Danach besuchte ich eine Freundin, die leider nicht zum Konzert kommen konnte. Ich wollte nur bis 10 Uhr Nachts bleiben, aber als ich erfuhr, dass sie am nächsten Tag frei hatte… wurde es etwas später. Es war ein wunderbarer Absturz. Um 3 Uhr war ich wieder in meiner „Wohnung“. Vor lauter Freude war ich um 7 Uhr in der Früh fit und fuhr los nach Linz — zum gemütlichen Frühstück mit einer anderen Freundin. Nach zwei Pausen und natürlich mit den Toten Hosen als Unterstützung („Reich und Sexy II“ ist eine ausgezeichnete Road-Trip CD), kam ich frisch und munter in Nüziders an.

Ich danke Euch!
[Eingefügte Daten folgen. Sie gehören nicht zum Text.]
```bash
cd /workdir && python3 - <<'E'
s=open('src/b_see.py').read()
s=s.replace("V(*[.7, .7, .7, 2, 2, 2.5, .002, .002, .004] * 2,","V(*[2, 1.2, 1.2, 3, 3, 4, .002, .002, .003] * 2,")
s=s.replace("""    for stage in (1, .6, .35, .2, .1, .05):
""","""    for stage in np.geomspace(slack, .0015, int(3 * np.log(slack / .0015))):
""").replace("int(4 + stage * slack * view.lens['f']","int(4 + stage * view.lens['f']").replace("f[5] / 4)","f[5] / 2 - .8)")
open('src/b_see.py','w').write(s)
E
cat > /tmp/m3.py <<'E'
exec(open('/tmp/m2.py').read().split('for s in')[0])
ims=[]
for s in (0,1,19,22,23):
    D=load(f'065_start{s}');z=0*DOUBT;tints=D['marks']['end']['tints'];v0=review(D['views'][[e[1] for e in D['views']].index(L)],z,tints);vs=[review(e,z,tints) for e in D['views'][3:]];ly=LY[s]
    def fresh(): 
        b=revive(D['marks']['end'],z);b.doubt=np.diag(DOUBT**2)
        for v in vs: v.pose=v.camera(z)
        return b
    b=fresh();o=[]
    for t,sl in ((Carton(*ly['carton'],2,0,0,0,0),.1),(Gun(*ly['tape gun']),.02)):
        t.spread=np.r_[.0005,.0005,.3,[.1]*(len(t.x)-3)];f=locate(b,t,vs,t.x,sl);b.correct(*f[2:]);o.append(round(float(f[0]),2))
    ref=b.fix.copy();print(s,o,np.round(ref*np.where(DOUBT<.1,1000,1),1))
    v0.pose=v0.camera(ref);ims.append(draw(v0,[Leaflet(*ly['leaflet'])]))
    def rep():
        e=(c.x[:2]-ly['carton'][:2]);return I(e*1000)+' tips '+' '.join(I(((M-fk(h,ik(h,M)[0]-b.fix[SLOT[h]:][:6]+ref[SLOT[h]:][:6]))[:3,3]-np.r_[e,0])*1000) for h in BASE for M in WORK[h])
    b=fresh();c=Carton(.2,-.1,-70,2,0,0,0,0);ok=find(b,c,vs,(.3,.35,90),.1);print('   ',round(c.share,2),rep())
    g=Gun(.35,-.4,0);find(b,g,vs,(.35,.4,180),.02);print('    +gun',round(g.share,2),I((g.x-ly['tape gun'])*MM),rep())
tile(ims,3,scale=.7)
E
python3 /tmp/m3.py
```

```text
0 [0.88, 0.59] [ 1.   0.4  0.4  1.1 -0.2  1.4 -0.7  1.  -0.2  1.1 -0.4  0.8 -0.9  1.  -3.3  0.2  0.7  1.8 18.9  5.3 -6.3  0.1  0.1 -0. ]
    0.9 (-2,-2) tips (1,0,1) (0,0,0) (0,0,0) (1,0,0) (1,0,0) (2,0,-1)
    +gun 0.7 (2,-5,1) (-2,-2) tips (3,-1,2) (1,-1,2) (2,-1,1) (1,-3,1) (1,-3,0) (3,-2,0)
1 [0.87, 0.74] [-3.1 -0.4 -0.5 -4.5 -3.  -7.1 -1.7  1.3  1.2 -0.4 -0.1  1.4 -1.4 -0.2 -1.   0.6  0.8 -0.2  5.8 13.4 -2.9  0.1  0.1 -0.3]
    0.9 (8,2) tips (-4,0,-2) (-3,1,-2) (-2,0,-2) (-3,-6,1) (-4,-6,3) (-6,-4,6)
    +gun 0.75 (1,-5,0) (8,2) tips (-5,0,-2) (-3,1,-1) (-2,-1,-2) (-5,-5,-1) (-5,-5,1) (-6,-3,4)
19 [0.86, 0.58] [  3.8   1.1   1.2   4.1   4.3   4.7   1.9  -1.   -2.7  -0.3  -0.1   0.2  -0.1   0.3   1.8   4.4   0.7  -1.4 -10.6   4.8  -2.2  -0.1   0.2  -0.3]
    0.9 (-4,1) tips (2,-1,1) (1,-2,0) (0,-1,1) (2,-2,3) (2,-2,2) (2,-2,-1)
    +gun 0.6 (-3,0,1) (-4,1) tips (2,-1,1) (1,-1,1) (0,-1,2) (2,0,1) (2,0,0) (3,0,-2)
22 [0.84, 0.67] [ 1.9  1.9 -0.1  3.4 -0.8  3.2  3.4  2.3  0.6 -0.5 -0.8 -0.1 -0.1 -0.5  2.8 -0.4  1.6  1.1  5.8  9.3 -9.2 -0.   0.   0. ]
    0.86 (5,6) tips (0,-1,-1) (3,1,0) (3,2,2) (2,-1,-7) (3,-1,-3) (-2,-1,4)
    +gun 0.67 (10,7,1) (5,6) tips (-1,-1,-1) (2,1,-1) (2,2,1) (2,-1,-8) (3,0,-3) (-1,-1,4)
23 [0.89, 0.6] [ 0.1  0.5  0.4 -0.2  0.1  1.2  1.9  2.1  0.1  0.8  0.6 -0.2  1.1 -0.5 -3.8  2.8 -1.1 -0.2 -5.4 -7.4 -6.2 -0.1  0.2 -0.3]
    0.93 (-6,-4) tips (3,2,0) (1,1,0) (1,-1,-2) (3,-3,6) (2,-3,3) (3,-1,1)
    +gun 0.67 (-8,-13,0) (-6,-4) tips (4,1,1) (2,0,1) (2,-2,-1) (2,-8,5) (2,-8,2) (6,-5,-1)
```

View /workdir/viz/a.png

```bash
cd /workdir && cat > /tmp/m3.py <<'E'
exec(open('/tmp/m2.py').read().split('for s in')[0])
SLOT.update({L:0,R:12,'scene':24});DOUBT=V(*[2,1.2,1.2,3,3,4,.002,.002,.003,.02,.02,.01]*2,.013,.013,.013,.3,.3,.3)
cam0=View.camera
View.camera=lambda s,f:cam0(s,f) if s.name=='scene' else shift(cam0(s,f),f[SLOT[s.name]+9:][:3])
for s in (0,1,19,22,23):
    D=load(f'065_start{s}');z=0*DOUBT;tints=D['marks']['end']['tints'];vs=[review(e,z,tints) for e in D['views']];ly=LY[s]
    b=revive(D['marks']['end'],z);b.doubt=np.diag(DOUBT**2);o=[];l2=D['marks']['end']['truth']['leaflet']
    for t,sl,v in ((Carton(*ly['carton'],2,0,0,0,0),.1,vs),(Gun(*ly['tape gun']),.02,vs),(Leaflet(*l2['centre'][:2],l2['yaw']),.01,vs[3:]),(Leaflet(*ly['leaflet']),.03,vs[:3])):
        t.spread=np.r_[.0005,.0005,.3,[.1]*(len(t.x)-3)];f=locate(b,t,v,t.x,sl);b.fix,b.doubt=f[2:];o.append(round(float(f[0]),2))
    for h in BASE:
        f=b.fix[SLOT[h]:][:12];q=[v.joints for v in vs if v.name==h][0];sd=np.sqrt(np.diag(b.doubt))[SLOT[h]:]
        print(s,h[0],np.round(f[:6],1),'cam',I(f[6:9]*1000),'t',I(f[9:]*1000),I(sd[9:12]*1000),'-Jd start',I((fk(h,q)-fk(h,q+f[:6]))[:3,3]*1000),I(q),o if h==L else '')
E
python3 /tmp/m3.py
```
Für die Freundschaft, die Unterstützung, und dafür, dass ihr da seid!

P.S. Heuer bat ich jemanden, die Spenden einzusammeln, da ich letztes Jahr vor lauter Aufregung komplett vergessen hatte. Sie bastelte einen Spenden-Box und sammelte fleißig. Vielen Dank! Es hat für die Saalmiete und sogar für die Taxifahrt danach gereicht!